Depuis 2005, le groupe Google s’est engagé dans une entreprise massive de numérisation des livres. Le projet Google Books Search s’est constitué initialement grâce à des contrats passés avec des bibliothèques américaines, qui prévoyaient la numérisation gratuite de très larges collections de livres. En 2007, douze bibliothèques universitaires avaient passé de tels contrats avec Google et aujourd’hui, plus de douze millions d’ouvrages, y compris des ouvrages européens, ont pu être numérisés par Google.

Depuis 2005, plusieurs actions judiciaires ont été engagées par les ayants droit. Les représentants des auteurs et des éditeurs reprochent à Google d’avoir réalisé ces copies numériques sans autorisation préalable. Ils se plaignent également de l’affichage, sur l’interface de Google, d’extraits de ces livres correspondant à la recherche de l’internaute.

Aux États-Unis, les sociétés d’ayants droit et Google sont parvenus en octobre 2008 à un projet de règlement à l’amiable pour mettre fin au conflit judiciaire. Cet accord prévoyait, contre le versement de 125 millions de dollars, l’abandon des poursuites judiciaires contre Google et octroyait à la société une licence pour exploiter commercialement toutes les œuvres numérisées par elle, en distinguant les livres commercialisés aux États-Unis, pour lesquels Google devait demander un accord préalable de l’ayant droit, et les autres, dont l’exploitation commerciale aurait été a priori permise pour Google, sauf opposition de l’ayant droit. Ce projet inquiète vivement la communauté internationale parce qu’il concerne des livres du monde entier. Il est contraire aux principes du droit d’auteur, incompatible avec les règles de la concurrence (Google serait le seul acteur à avoir cette licence) et dangereux pour la diversité culturelle.

En octobre 2009, ce premier projet d’accord a été spontanément abandonné par Google et les sociétés d’ayants droit américains après les vives critiques dont il a fait l’objet. Les parties de l’accord initial ont très vite présenté un nouveau projet, amendé, qui réduit le champ des livres concernés à ceux qui ont été publiés dans un pays anglo-saxon ou enregistrés au Bureau américain du droit d’auteur. Cependant, de très nombreux livres du monde entier restent concernés (plus de 200 000 en France) parce que cet enregistrement au Bureau du droit d’auteur était une démarche très fréquente pour les œuvres produites au XXe siècle, qu’elles soient ou non américaines : avant 1989 et la signature de la convention de Berne par les États-Unis, c’était le seul moyen pour les éditeurs de protéger leurs livres sur ce territoire. Le projet amendé modifie également le principe suivant lequel Google aurait pu exploiter sans autorisation préalable les livres indisponibles dans les circuits commerciaux américains : Google devrait maintenant vérifier également qu’il est bien impossible de se procurer le livre neuf, même par l’internet.

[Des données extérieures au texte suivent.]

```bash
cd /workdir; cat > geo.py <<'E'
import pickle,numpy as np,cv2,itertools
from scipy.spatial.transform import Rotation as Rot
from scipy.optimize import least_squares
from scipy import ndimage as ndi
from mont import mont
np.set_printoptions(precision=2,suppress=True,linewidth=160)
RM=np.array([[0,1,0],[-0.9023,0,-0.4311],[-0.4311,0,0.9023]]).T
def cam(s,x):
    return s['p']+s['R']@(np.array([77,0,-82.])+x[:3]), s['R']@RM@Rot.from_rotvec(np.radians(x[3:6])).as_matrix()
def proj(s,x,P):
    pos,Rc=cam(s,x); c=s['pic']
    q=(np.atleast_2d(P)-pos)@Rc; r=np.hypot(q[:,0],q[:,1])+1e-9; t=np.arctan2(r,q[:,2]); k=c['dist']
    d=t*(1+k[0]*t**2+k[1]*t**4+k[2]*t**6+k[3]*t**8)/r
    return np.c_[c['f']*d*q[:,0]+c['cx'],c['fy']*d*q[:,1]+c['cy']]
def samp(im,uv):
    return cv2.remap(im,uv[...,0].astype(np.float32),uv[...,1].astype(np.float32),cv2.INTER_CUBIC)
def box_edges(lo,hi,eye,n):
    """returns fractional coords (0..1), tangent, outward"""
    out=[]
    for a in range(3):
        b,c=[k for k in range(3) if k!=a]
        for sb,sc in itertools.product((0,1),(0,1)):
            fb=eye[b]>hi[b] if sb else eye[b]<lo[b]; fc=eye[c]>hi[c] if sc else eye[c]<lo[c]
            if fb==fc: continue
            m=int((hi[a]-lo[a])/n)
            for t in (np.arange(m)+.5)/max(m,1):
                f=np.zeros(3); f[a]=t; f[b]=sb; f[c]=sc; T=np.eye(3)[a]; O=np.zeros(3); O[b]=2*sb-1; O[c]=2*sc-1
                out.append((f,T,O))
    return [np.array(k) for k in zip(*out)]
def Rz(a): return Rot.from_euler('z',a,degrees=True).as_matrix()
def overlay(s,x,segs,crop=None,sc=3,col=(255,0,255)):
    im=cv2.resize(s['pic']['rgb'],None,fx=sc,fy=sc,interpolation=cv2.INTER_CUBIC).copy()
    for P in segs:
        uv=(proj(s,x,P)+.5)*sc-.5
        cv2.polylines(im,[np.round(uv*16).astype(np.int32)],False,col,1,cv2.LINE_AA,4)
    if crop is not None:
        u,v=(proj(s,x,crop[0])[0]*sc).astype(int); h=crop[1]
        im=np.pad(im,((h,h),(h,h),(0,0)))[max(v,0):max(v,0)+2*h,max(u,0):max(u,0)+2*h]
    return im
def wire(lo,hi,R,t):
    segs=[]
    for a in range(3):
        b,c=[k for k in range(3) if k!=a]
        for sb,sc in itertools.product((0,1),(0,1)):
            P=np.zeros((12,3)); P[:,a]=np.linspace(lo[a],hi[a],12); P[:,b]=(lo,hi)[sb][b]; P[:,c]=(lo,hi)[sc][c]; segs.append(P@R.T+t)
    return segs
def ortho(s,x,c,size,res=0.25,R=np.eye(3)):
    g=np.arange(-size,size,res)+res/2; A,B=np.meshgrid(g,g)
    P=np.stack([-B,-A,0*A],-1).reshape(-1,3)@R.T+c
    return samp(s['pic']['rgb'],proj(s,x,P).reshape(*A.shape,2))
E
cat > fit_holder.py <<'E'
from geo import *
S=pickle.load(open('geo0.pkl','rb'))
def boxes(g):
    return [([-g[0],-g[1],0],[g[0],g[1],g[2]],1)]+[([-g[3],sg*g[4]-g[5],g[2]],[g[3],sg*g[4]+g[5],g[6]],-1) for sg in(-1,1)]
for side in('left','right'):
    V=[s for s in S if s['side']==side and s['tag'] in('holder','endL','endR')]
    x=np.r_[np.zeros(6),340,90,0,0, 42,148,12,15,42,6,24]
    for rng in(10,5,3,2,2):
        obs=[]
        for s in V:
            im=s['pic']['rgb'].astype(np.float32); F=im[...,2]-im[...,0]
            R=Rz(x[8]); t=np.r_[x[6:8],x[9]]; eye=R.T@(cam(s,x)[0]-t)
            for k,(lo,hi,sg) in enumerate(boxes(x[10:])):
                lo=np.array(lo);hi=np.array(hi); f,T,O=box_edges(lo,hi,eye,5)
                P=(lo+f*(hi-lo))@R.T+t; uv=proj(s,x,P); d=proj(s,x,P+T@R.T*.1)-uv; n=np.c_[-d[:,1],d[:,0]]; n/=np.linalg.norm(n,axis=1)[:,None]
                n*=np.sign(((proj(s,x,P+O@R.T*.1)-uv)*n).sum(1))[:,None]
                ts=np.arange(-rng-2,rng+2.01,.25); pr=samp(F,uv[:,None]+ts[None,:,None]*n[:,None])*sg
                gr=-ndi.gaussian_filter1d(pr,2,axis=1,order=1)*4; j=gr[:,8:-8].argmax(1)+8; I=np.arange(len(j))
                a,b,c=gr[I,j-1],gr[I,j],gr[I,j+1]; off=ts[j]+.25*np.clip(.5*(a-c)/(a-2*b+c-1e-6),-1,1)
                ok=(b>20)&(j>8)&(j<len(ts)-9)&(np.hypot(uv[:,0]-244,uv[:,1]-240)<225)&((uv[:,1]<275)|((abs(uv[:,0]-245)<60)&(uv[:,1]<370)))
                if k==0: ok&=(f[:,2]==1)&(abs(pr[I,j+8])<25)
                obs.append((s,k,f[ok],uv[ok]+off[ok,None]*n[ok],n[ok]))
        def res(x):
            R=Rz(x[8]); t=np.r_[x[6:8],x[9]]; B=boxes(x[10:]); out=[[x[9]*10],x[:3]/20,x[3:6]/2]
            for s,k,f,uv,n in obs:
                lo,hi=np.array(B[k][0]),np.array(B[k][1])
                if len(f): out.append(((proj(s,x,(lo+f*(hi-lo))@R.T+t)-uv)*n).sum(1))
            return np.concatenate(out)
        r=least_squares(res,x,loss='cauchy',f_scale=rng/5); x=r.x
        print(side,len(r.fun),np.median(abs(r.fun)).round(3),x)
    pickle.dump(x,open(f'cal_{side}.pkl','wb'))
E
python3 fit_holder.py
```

Le 18 février 2010, une nouvelle audience a eu lieu devant le juge fédéral Dennis Chin, où étaient entendues les observations contre ce deuxième projet d’accord. Les parties ayant déposé des observations, qui rassemblent de nombreuses sociétés et organisations parmi lesquelles Microsoft, Amazon, les gouvernements américain, allemand et français, le Syndicat national de l’édition et six groupes d’édition français, ne sont pas satisfaites des aménagements apportés à la première version. L’avis de Dennis Chin est encore attendu.